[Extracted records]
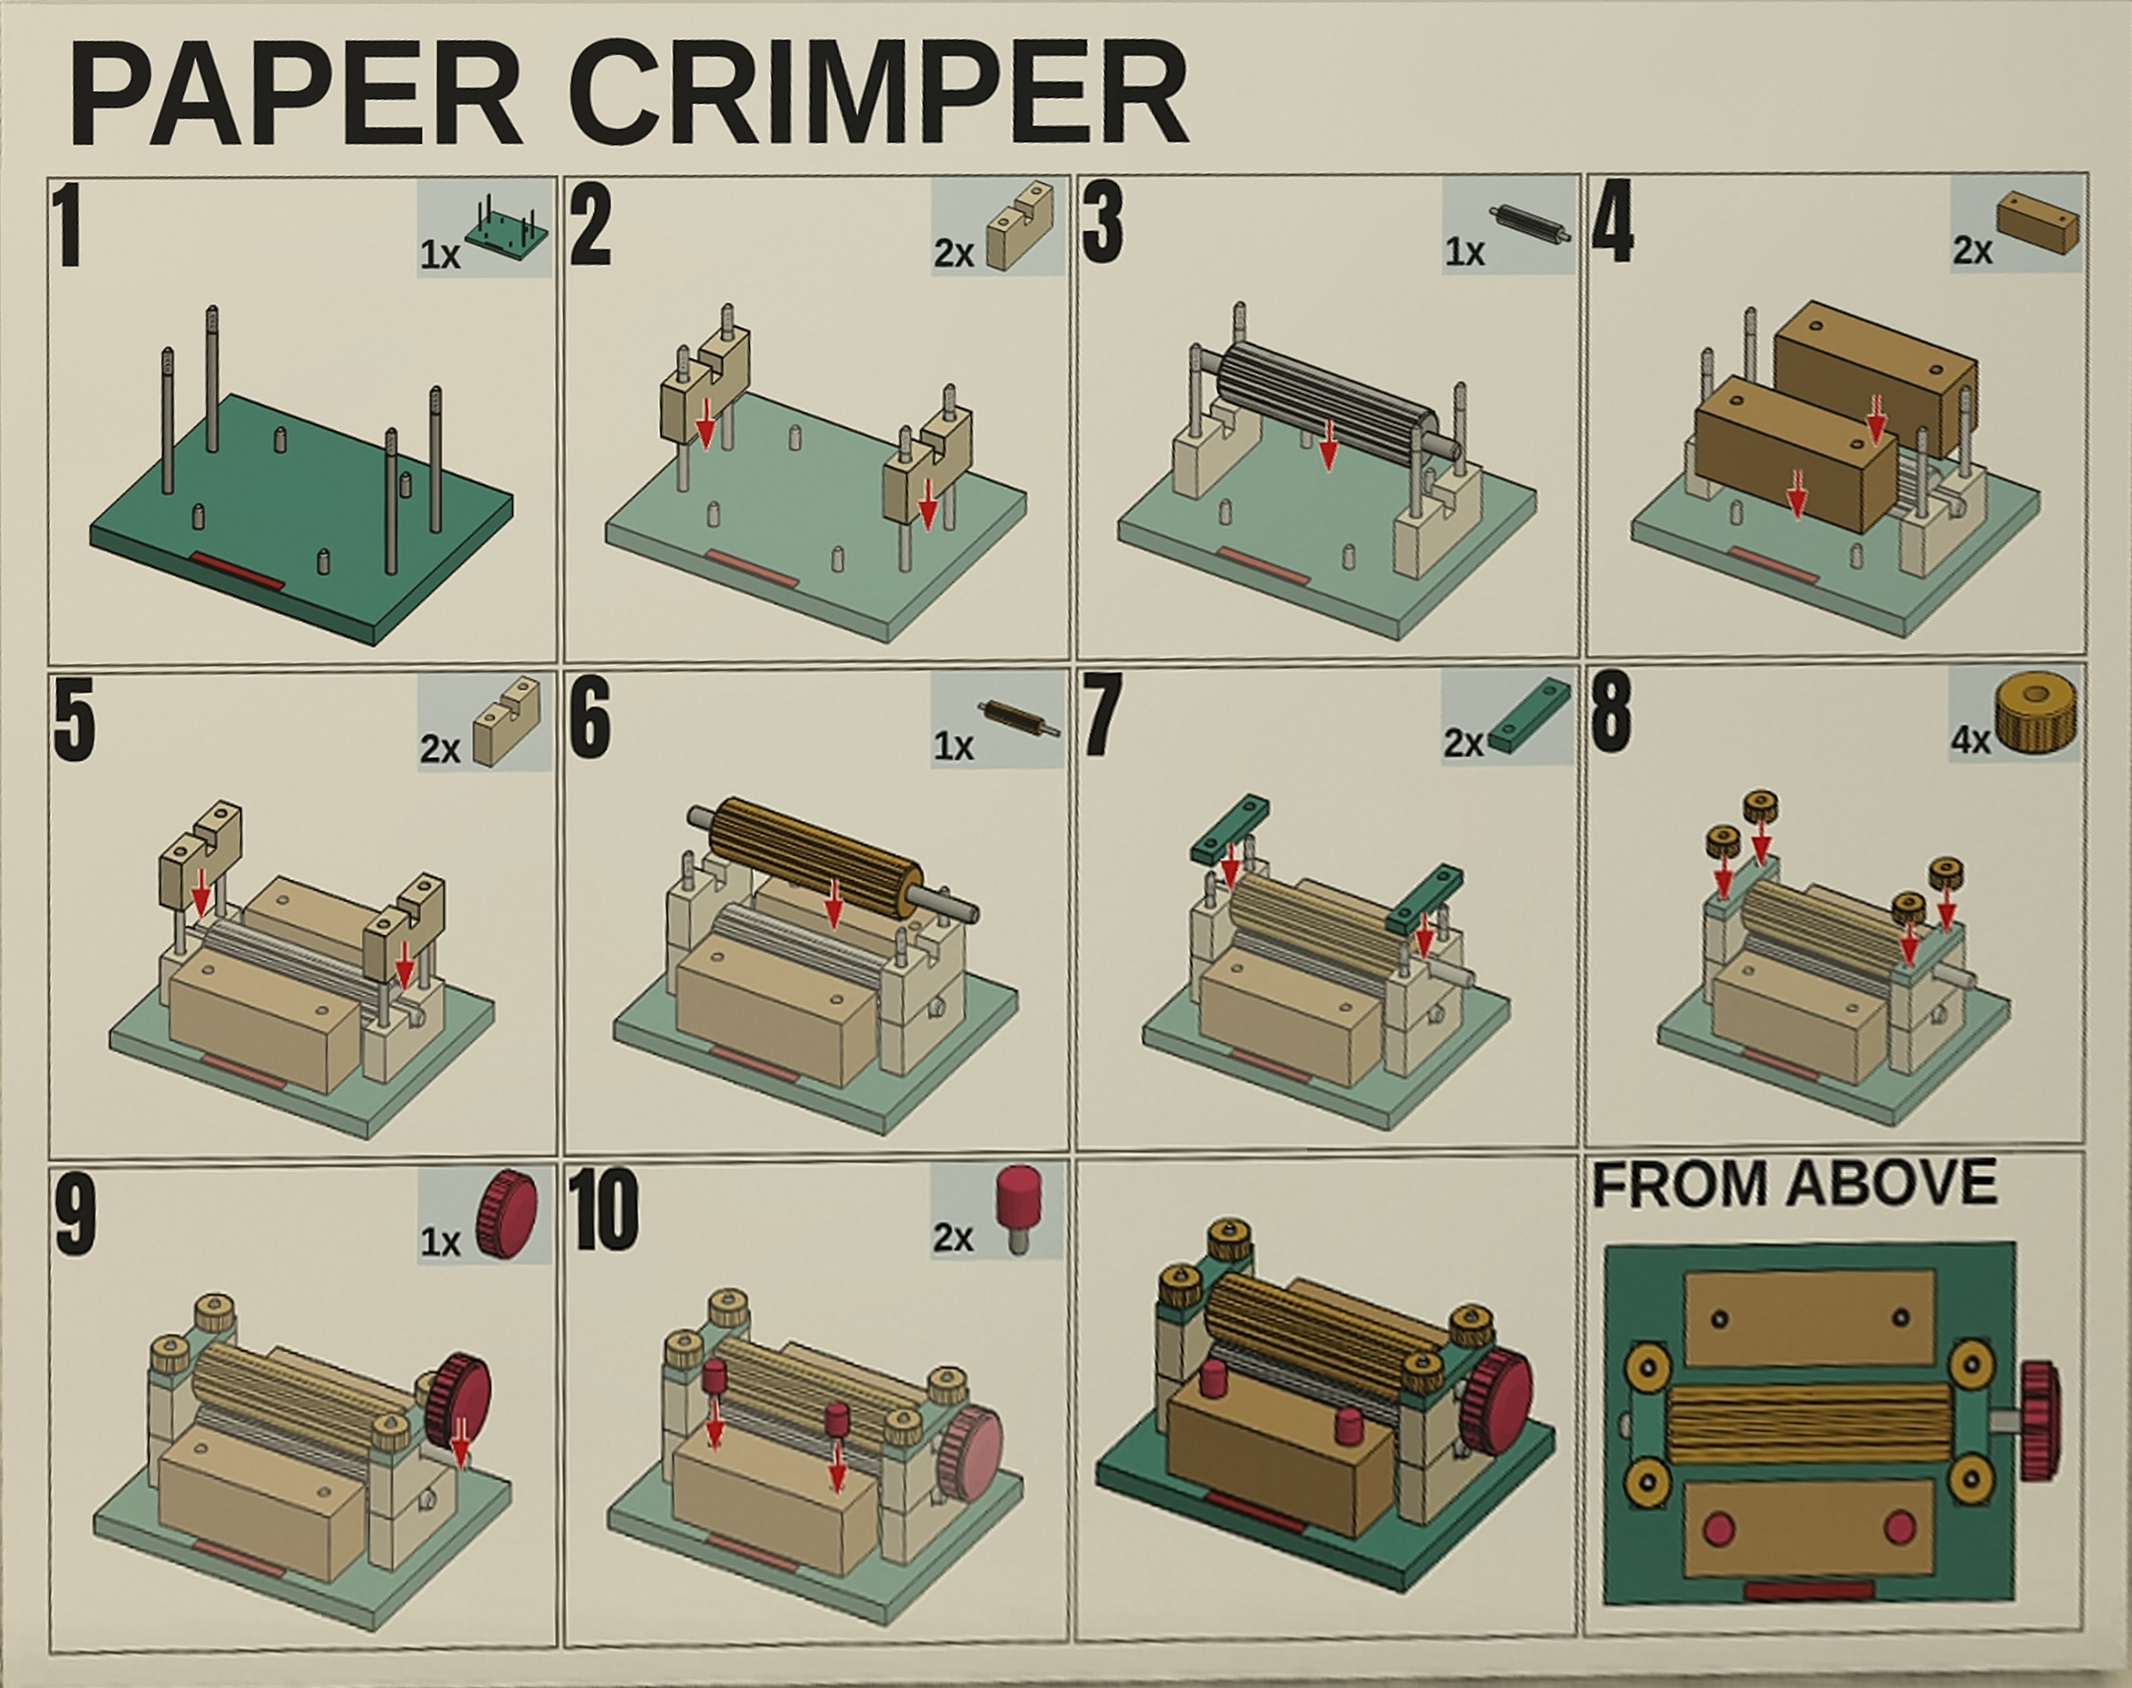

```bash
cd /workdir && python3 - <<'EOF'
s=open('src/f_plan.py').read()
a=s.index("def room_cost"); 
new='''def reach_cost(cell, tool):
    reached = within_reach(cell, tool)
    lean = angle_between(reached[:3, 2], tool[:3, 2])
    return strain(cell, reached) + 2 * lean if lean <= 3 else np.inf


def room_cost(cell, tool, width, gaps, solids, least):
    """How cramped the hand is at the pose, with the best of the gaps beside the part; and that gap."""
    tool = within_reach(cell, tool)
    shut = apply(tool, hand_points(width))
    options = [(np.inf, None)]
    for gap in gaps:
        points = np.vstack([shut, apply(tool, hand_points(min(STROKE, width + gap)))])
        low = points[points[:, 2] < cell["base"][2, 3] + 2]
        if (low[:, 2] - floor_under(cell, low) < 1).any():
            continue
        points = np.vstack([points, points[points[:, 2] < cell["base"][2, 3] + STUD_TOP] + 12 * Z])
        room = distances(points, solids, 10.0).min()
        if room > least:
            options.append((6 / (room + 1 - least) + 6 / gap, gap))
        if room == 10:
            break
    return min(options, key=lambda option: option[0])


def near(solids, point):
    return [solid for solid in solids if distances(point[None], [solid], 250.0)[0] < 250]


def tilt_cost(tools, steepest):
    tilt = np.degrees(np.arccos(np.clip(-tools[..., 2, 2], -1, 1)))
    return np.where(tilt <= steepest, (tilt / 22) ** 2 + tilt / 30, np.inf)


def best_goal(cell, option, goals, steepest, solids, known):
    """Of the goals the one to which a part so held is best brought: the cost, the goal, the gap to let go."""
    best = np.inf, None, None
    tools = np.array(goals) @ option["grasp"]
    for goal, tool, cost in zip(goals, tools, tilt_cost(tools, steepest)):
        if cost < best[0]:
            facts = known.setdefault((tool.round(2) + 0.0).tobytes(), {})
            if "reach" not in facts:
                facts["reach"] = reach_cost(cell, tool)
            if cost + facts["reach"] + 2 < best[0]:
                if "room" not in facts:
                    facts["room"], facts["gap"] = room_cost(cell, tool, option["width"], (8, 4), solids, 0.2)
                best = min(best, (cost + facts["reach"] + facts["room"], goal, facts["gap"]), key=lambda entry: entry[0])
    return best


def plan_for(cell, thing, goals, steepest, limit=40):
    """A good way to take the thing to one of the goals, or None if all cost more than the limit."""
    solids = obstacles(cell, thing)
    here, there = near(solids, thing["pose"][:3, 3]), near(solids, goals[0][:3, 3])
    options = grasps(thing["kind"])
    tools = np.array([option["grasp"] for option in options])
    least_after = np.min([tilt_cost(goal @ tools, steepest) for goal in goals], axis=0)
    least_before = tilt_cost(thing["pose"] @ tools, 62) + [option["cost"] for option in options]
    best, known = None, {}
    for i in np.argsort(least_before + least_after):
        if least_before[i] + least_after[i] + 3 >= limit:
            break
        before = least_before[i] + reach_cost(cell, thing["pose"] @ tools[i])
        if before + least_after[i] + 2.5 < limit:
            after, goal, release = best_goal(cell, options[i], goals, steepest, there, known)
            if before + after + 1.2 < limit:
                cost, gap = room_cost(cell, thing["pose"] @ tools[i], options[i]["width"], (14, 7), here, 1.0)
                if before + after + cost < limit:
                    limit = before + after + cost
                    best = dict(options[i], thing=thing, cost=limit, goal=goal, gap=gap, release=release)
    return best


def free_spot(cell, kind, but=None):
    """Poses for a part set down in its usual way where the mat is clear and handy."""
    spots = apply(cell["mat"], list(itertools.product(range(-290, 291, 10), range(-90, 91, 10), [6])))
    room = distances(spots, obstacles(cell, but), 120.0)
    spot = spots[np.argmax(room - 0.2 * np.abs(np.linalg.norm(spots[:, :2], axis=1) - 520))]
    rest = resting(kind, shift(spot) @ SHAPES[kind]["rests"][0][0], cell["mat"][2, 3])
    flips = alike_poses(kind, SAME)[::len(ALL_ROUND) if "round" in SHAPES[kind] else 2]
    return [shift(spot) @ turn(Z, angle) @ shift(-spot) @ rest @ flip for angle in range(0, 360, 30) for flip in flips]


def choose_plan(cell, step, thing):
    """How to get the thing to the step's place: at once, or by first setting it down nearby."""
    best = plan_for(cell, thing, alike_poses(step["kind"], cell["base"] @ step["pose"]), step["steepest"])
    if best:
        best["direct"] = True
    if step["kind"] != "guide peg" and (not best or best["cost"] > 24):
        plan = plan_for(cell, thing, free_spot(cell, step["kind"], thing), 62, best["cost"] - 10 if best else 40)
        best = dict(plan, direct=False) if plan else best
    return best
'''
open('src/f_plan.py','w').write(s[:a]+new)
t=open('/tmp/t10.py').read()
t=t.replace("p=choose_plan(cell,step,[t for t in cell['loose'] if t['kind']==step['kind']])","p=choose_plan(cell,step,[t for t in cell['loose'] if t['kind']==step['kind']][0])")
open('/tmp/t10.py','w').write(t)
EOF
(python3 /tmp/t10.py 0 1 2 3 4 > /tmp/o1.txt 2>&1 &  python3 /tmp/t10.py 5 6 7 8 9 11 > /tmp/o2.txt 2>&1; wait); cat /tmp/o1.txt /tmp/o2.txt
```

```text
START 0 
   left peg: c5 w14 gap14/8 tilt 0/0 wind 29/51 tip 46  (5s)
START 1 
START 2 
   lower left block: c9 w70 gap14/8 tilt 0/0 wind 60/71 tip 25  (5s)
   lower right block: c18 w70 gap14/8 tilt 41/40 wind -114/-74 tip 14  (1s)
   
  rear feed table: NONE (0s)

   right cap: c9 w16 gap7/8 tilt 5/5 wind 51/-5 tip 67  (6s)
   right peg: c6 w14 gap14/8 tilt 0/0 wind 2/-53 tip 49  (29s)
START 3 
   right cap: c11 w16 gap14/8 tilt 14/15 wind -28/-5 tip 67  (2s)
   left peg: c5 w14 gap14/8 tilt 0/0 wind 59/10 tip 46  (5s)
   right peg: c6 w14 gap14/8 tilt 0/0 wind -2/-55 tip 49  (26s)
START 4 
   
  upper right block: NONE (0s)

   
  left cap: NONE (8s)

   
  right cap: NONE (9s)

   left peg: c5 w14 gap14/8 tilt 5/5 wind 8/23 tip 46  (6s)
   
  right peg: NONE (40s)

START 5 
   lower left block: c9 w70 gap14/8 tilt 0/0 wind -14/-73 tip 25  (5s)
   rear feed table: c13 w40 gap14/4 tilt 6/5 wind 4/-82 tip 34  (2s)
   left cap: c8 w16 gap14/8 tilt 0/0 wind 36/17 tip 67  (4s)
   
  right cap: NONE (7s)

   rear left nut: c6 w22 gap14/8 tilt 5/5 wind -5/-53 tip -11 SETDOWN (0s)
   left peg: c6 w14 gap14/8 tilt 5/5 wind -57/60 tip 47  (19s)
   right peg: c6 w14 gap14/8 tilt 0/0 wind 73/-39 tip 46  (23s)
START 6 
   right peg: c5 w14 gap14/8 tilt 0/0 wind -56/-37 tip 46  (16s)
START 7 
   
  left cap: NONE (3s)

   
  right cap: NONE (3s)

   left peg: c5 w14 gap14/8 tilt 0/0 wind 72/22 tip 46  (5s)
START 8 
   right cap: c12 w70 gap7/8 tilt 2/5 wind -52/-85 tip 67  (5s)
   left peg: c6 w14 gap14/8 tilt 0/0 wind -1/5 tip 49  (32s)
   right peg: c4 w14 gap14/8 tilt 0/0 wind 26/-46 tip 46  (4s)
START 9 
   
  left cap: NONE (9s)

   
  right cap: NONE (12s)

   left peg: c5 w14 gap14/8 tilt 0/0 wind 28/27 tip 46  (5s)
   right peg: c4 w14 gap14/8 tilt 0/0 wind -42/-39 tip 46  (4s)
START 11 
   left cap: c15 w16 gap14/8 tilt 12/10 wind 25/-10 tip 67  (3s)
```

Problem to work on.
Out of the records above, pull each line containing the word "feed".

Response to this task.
  rear feed table: NONE (0s)
   rear feed table: c13 w40 gap14/4 tilt 6/5 wind 4/-82 tip 34  (2s)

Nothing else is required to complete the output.